00:55 Yelena Shulyatyeva
A significant takeaway is that expectations are at their lowest point in 13 years. Consumers are indicating concerns about job availability, reflecting a heightened level of worry. This index, which measures expectations for fewer job opportunities, is currently the highest it’s been since the Great Recession. The survey was conducted during a period of intense uncertainty, particularly around the recent tariffs, which seem to have surprised consumers.
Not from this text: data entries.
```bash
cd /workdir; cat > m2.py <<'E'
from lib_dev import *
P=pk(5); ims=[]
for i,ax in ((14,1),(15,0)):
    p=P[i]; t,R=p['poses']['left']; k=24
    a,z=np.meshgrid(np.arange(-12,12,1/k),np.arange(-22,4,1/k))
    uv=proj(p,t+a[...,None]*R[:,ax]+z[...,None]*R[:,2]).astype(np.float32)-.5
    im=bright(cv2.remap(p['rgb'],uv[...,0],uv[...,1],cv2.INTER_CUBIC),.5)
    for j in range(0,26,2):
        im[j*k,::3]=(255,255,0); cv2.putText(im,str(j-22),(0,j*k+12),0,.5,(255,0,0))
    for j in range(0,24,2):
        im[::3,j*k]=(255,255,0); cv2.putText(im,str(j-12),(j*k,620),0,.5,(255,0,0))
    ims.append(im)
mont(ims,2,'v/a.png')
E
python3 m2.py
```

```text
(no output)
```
They are genuinely concerned about the impact these tariffs may have on their financial situations and employment prospects.
02:24 Speaker A
Indeed, there’s a striking statistic from this report: 32.1% of consumers anticipate fewer job opportunities in the coming six months. This figure approaches levels seen in April 2009, during the depths of the Great Recession.
02:45 Yelena Shulyatyeva
Absolutely. This is quite alarming, and it underscores their concerns regarding personal finances. Referring to the JOLTS data you mentioned earlier, it’s noteworthy that the job openings rate has dropped to 4.3%, which is critical. A rate below 4.5% is often indicative of more significant increases in the unemployment rate, suggesting potential economic challenges ahead.
03:49 Speaker A
Despite these concerning indicators, we see stock markets rallying. How do you interpret this? Do you believe that the narrative of consumer resilience over the past four years may be overly optimistic, particularly among investors? Can this resilience persist in light of the softer data?
04:13 Yelena Shulyatyeva
Indeed, that draws a contrast between soft data and hard data. The real concern will emerge when the hard data starts declining. That’s when we are likely to see more significant reactions.